Monday, February 4, 2008

100 Seconds, 100 Minutes

In the last few years, I seem to start every personal email with an exclamation about how time seems to be rocketing forward and I am constantly left feeling frazzled from playing catch up.

This had me thinking a few months ago about my experience of the relativity of time as I caught myself experiencing a lack of peace of mind from working to meet yet another deadline at work. I have read about the theory of relativity of time, but how does it actually impact me is something I haven’t given much thought to. I know for a fact that there are moments when I am present and mindful about my action, I experience an ‘elastic’ quality to time. My sense of seconds and minutes are no longer relegated to the ticking of the clock but indefinite ‘moments’ of presence.

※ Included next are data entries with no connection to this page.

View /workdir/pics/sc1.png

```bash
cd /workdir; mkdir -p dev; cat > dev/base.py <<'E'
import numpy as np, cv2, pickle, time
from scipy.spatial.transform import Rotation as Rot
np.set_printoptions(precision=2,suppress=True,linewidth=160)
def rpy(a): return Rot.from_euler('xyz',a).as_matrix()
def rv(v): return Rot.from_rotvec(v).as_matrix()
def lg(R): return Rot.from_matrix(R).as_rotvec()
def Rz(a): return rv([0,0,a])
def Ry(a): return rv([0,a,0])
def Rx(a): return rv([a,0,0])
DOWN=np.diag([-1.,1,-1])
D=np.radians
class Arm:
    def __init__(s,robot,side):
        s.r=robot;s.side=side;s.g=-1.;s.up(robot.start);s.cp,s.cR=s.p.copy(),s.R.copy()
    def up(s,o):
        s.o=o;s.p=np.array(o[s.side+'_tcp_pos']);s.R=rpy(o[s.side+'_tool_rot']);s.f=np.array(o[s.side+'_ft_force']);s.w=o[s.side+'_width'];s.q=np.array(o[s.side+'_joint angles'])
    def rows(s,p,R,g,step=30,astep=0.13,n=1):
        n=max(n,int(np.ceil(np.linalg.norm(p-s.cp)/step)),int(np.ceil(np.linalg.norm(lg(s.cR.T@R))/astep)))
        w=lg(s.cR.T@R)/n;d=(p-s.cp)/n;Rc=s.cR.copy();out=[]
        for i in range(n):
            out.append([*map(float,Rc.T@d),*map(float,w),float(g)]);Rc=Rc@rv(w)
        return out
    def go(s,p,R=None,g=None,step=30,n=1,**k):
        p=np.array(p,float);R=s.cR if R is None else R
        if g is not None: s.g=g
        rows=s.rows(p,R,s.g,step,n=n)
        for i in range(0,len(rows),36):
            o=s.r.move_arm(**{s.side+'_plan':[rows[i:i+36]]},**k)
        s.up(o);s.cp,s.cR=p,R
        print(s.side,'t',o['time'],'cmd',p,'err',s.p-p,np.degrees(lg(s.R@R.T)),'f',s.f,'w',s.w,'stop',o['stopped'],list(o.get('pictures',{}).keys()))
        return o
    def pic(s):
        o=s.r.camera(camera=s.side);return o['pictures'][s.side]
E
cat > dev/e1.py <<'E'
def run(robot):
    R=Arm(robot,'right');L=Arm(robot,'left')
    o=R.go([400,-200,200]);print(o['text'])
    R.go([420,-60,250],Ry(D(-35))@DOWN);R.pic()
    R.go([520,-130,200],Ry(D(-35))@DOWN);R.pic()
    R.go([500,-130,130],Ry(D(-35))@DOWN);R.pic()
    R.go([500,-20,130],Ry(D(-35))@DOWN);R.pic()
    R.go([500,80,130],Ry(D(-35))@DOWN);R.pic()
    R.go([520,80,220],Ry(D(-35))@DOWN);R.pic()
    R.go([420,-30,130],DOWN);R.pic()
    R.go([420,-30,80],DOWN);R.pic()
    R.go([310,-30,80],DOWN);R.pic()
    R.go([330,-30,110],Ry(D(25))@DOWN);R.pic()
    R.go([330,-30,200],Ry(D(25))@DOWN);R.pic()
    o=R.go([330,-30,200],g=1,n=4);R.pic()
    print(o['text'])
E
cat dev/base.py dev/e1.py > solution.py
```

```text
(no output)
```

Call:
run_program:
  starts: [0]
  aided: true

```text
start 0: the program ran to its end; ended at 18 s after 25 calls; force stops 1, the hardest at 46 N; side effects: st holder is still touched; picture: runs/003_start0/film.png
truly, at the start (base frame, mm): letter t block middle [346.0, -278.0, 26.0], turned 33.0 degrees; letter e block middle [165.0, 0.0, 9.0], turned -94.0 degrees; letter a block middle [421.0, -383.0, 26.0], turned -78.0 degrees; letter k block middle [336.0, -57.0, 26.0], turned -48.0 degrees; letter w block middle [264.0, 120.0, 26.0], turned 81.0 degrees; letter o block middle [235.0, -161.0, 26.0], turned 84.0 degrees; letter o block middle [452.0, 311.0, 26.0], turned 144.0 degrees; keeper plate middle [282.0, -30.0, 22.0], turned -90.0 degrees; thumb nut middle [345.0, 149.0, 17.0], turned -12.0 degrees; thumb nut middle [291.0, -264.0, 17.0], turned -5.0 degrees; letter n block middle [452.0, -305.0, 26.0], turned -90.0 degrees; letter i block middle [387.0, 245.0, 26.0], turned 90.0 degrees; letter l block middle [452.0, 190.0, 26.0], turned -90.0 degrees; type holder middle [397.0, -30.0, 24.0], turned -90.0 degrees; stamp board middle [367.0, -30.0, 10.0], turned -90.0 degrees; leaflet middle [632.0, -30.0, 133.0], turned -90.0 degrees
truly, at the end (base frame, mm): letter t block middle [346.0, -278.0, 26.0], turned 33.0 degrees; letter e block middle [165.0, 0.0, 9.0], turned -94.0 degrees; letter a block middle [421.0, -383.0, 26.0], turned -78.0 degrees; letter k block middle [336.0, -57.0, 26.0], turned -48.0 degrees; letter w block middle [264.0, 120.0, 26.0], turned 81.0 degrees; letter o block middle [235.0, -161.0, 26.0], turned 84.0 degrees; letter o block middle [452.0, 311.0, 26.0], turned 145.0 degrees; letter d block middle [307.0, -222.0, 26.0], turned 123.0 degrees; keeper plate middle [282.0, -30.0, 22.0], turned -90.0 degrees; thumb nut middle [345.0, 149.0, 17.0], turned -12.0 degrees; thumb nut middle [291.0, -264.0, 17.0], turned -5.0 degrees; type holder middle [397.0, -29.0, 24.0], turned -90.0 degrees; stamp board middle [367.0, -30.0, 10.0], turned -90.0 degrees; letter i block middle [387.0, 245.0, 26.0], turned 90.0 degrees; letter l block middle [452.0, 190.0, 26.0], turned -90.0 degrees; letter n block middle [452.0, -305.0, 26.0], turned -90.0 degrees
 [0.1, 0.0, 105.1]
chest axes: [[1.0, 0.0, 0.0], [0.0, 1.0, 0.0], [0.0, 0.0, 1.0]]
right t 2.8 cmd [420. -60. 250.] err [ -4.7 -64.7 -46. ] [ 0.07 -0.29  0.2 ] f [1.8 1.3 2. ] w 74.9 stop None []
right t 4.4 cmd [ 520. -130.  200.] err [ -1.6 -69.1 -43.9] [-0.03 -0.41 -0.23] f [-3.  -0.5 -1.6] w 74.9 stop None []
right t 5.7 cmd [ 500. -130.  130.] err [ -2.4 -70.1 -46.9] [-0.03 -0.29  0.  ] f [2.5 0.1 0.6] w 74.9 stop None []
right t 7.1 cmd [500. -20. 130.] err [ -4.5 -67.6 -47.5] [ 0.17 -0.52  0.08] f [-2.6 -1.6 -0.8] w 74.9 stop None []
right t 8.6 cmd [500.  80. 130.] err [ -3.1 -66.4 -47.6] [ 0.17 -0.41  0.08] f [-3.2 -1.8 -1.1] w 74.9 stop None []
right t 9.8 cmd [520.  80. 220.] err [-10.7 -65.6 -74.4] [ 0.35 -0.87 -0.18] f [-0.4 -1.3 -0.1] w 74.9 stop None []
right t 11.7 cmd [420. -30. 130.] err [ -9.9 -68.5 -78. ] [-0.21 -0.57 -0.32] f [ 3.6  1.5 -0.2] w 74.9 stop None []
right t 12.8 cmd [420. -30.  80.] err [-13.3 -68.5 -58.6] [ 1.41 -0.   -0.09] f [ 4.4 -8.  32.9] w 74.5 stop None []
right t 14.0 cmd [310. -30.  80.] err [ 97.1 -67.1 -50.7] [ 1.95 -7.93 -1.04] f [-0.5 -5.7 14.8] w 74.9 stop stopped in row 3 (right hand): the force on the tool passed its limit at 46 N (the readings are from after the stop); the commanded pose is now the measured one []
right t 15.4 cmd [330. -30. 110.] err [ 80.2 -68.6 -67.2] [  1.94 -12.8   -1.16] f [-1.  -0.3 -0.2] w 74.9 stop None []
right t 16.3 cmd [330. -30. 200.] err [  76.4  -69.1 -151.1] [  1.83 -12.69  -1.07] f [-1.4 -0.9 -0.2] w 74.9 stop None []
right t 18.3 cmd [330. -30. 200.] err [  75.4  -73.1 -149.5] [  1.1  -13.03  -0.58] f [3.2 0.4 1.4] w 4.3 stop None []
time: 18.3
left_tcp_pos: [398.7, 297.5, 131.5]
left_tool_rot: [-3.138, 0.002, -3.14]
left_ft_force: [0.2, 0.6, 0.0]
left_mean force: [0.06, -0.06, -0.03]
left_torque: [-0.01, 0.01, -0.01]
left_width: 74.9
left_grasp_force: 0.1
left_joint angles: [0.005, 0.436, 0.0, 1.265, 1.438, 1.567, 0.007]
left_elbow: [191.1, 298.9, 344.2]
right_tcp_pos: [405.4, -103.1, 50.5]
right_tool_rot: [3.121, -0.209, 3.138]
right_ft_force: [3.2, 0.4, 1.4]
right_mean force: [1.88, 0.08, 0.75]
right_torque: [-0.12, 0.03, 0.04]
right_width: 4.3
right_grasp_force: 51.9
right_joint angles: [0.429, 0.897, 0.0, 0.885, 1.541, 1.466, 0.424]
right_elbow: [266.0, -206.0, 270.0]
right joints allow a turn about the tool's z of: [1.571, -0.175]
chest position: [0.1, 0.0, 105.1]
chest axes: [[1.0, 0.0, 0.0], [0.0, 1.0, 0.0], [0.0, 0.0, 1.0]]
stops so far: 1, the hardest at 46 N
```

This gave me the idea to create for myself a personal agreement with time. I don’t have to live in the collective agreement of “60 seconds to a minute” or “60 minutes to an hour”. I created with myself that in my world that there are 100 seconds to a minute, and there are 100 minutes in the hour. As I dress or eat or sleep or work, I would look at a clock and know that I have so much more time between the appointment or the deadline or the end of the night.

I figured that the 60 minute hour and the clock as we know it is a conceptual structure. It is a fundamental framework of how we structure reality. This common reference point makes it easy for us to communicate and get things done. At one point last year, I no longer felt it was making my life easy, instead I felt like I was a slave to this idea. I am no longer wanting to be feeling the ill effects driven the by the collective agreement of the clock and how much of our lives is locked in sync with it.

Now I pay attention to those moments between the ticks of the second hand. Pin pointing my attention in that moment we call ‘now’ allows me to ‘stretch’ it. I now experience seconds and minutes are elastic.

I have been living inside this new agreement of time now for a few months. I can say that the many moments of emotional frazzle have decreased significantly.